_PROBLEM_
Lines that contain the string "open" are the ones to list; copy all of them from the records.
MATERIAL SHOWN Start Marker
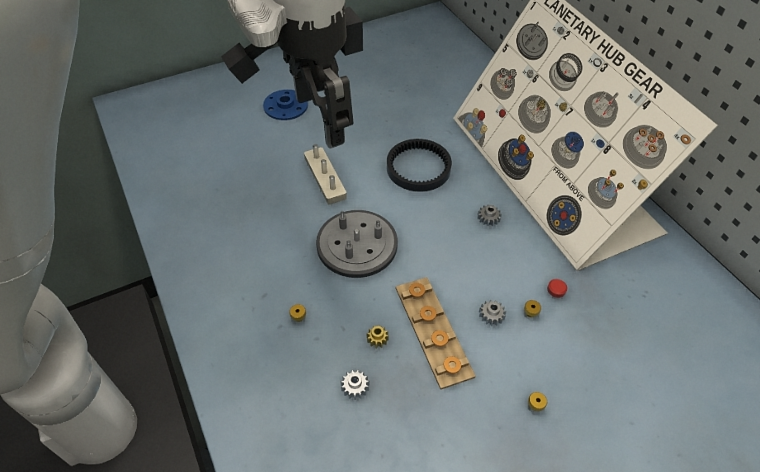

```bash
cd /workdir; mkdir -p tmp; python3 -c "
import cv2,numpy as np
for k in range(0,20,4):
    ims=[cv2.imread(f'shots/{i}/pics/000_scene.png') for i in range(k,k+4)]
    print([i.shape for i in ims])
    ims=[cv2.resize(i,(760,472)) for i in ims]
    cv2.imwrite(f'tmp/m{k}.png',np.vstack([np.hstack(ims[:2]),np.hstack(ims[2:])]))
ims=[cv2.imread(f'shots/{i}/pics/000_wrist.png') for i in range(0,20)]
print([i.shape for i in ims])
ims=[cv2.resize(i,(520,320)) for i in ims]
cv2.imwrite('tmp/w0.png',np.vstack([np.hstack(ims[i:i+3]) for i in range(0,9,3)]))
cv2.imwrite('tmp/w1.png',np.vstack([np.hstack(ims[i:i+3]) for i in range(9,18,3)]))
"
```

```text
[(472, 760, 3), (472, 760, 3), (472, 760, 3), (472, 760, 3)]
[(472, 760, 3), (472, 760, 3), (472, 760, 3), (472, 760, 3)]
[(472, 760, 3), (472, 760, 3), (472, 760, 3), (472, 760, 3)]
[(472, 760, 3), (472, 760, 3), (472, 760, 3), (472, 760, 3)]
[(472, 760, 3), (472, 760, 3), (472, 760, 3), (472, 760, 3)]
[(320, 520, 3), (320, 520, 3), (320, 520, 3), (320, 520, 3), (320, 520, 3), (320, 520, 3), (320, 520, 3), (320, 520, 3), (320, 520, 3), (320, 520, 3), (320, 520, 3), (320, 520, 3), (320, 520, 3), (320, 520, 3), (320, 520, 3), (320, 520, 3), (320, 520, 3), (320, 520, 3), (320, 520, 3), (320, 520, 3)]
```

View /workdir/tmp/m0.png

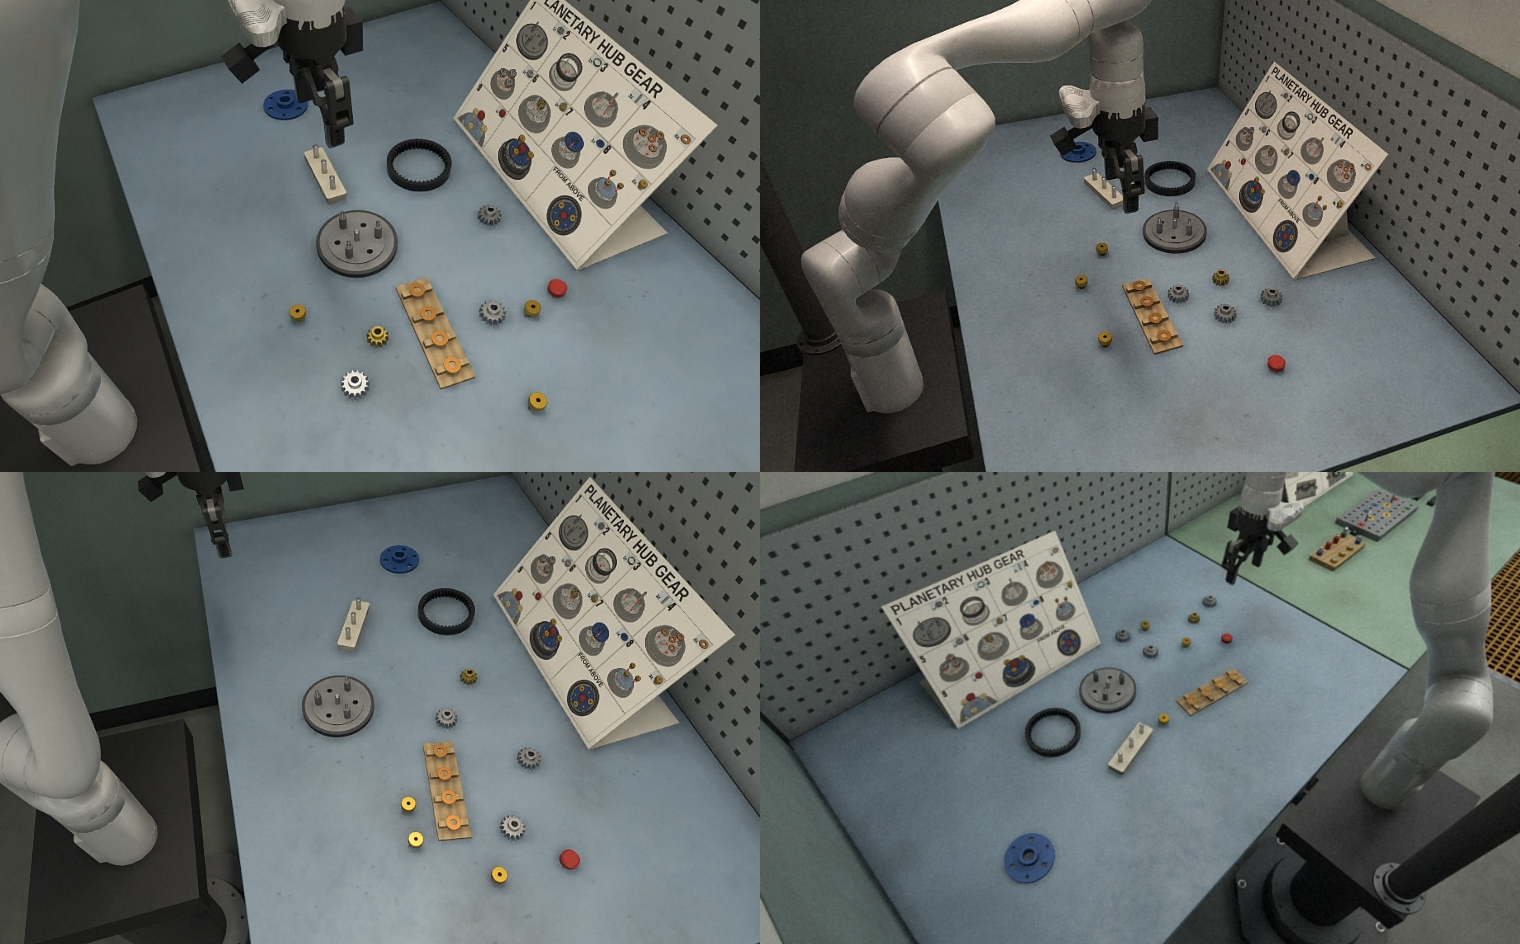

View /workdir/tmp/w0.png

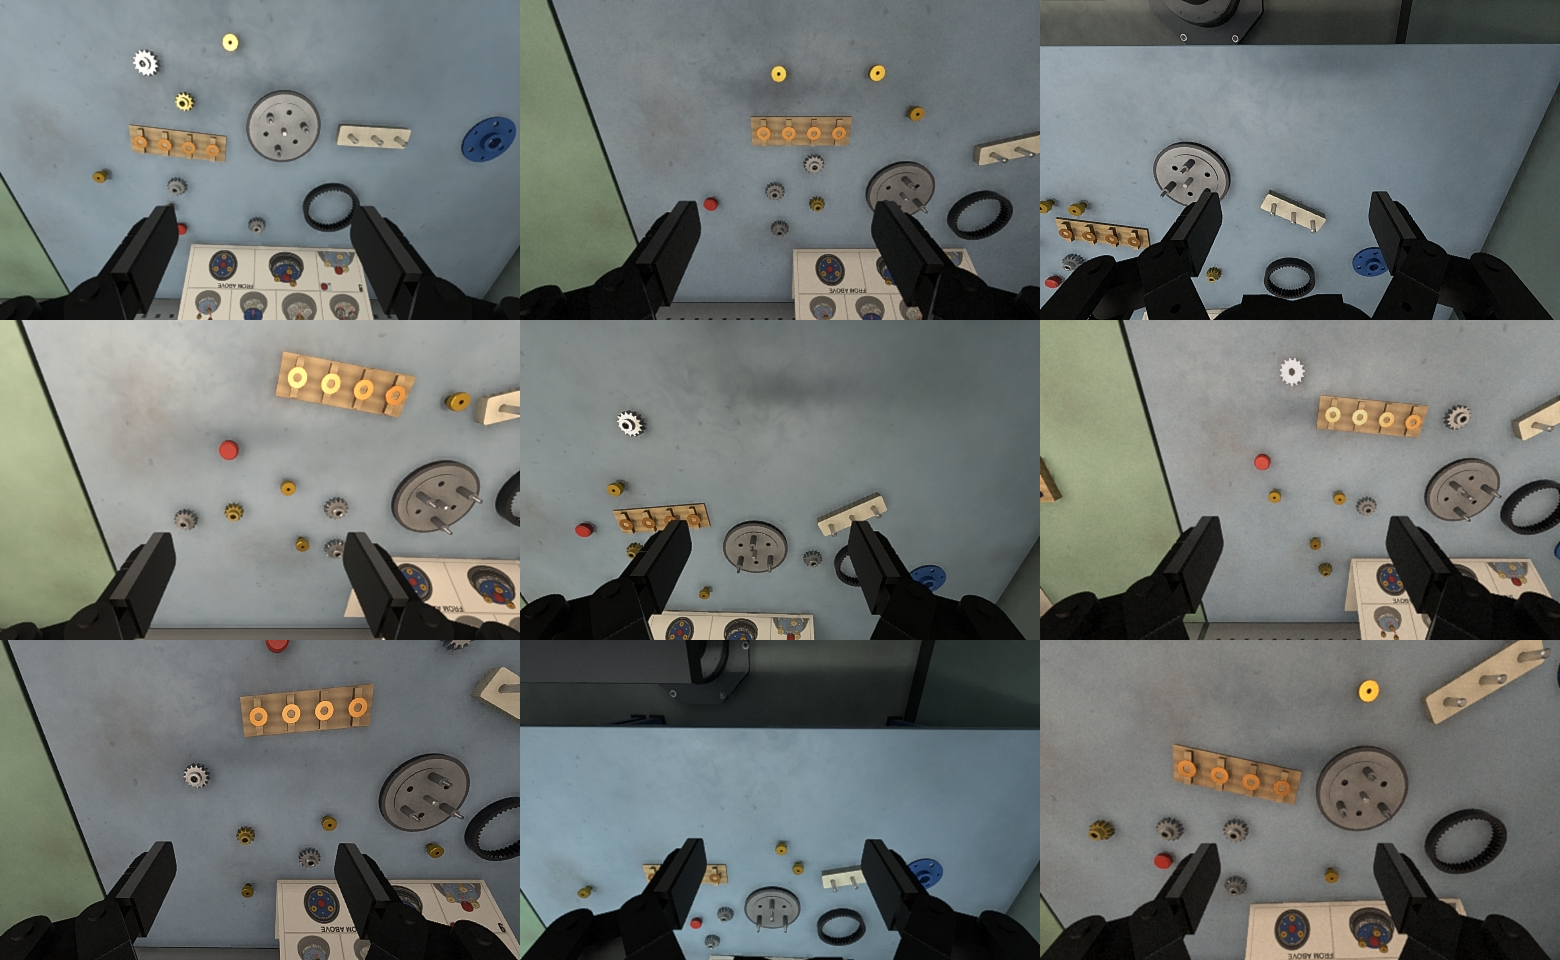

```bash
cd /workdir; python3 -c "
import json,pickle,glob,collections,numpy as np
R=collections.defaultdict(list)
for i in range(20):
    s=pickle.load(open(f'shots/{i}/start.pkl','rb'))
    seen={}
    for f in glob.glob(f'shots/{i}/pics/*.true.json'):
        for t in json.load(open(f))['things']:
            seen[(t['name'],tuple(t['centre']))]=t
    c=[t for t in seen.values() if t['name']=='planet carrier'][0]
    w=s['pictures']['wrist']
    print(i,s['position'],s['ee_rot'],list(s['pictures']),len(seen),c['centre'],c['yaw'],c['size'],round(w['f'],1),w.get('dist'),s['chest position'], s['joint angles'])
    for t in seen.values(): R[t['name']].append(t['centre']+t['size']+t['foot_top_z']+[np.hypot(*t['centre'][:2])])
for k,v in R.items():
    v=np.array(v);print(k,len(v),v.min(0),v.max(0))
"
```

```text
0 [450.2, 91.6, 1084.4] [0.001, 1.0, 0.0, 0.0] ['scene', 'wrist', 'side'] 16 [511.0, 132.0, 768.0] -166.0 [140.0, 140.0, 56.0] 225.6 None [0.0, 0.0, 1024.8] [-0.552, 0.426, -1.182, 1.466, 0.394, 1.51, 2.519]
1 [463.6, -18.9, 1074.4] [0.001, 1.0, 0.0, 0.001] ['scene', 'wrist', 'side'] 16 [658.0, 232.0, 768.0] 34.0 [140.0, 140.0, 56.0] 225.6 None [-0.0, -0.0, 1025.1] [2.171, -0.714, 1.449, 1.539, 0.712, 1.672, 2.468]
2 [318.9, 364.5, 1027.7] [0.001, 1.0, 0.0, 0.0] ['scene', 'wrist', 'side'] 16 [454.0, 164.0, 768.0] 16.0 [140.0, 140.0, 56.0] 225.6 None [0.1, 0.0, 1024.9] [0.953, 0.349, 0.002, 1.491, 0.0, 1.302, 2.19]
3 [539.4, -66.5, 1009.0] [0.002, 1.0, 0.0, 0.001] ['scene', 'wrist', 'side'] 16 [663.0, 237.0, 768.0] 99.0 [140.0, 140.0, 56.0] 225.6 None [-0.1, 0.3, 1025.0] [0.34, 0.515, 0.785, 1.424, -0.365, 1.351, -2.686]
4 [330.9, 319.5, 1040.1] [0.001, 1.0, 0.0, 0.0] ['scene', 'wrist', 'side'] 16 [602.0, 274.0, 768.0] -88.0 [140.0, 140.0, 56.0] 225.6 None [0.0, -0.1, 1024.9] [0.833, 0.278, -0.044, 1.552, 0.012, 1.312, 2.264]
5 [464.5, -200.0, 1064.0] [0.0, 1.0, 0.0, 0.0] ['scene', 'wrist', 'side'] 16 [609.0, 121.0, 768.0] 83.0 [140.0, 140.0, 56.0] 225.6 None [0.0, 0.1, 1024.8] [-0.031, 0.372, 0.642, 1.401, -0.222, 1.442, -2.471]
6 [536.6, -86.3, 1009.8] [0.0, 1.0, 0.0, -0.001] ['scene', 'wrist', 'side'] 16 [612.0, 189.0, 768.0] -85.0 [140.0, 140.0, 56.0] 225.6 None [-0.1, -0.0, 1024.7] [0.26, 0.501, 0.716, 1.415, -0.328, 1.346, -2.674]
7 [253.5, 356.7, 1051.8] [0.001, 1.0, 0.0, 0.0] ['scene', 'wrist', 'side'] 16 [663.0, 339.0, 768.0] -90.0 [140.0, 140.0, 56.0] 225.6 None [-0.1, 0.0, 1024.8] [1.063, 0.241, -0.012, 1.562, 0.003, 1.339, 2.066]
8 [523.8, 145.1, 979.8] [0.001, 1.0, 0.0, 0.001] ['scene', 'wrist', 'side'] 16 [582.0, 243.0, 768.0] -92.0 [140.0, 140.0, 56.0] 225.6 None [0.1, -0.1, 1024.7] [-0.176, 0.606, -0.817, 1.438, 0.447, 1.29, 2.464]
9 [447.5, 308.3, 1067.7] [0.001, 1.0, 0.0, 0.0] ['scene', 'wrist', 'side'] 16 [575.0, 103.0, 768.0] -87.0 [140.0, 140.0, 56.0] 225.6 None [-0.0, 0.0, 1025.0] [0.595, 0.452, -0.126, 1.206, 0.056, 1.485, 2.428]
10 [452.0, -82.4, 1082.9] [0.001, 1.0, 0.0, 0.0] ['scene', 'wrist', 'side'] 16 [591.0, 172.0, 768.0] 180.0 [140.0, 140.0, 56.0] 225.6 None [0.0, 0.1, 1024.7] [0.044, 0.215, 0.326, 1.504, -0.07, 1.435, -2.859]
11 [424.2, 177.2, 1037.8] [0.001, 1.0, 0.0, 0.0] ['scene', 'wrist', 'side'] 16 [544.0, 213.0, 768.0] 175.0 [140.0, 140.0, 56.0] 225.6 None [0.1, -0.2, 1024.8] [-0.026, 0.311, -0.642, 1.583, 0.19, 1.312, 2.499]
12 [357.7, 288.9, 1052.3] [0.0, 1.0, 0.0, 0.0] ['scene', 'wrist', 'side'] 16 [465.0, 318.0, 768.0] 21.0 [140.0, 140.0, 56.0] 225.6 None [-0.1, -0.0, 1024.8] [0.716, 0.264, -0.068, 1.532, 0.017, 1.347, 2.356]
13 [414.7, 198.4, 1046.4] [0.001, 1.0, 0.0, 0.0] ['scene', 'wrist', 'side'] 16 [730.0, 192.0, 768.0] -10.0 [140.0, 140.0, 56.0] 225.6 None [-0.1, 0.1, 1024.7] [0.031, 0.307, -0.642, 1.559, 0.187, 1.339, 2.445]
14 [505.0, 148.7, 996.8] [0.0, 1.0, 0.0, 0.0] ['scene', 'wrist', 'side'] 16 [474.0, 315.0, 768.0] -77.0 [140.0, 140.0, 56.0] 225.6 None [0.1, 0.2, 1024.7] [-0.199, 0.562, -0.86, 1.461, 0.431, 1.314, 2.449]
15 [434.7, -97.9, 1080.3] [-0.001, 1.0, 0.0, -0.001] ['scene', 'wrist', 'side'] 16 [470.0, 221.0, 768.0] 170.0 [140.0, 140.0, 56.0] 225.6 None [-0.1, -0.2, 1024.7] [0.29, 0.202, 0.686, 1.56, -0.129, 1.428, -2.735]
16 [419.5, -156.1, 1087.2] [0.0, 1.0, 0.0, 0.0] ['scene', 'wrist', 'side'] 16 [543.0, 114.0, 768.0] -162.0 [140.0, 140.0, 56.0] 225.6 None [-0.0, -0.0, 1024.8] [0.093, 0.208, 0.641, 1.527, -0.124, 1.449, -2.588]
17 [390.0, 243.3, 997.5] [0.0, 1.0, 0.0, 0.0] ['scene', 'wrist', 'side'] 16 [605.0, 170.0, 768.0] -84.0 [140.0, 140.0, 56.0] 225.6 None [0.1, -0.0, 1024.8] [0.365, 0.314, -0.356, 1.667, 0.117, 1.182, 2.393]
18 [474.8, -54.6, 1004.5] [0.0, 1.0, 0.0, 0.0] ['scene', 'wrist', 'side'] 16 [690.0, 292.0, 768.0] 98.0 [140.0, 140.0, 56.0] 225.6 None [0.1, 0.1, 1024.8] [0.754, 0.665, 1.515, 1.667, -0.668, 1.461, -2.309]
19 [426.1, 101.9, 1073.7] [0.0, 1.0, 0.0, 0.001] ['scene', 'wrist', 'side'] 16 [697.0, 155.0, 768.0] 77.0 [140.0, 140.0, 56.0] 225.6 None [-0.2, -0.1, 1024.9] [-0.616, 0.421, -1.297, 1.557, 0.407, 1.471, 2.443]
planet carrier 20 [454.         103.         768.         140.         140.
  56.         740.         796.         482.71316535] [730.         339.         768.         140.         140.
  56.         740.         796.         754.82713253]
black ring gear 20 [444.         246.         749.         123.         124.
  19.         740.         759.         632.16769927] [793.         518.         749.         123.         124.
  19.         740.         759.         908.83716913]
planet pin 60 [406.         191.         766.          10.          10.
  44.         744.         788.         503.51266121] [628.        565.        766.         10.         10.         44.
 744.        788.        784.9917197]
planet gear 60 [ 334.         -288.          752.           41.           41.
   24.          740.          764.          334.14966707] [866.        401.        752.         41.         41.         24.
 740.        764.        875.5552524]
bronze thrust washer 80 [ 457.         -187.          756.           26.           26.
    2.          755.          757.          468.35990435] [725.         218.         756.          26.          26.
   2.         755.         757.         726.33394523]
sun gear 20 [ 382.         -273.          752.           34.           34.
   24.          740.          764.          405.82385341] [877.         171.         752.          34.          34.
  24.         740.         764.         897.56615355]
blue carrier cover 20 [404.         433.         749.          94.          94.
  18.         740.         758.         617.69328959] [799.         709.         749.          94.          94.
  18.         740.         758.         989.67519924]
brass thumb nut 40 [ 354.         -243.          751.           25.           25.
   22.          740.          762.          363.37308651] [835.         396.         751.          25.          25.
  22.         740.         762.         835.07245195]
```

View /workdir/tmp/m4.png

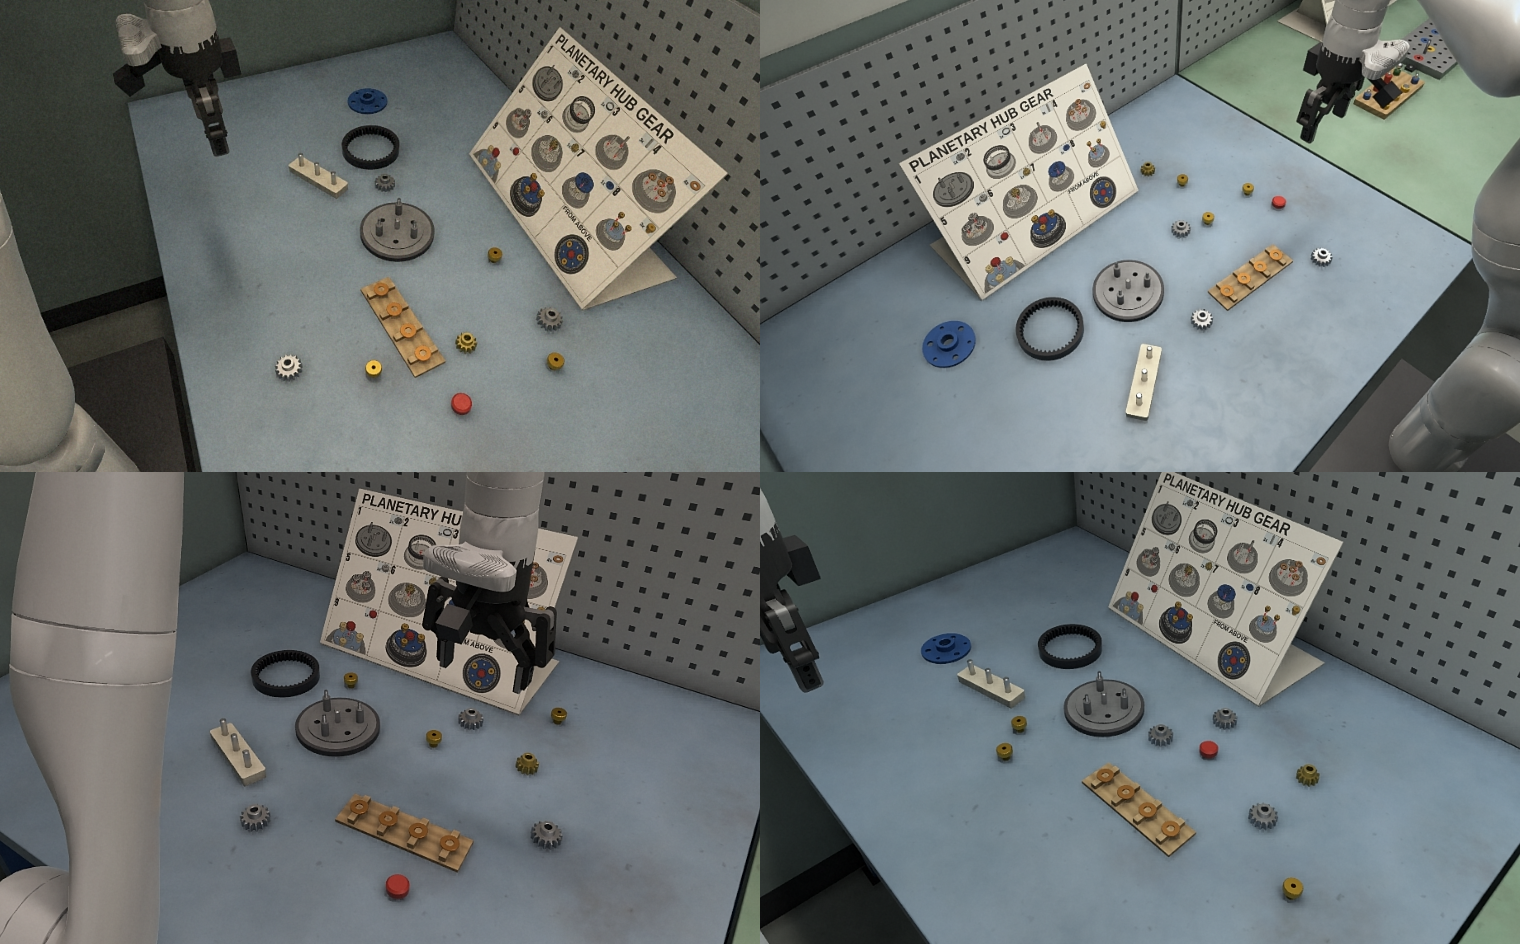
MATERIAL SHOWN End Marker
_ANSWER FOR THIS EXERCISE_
    s=pickle.load(open(f'shots/{i}/start.pkl','rb'))
        for t in json.load(open(f))['things']:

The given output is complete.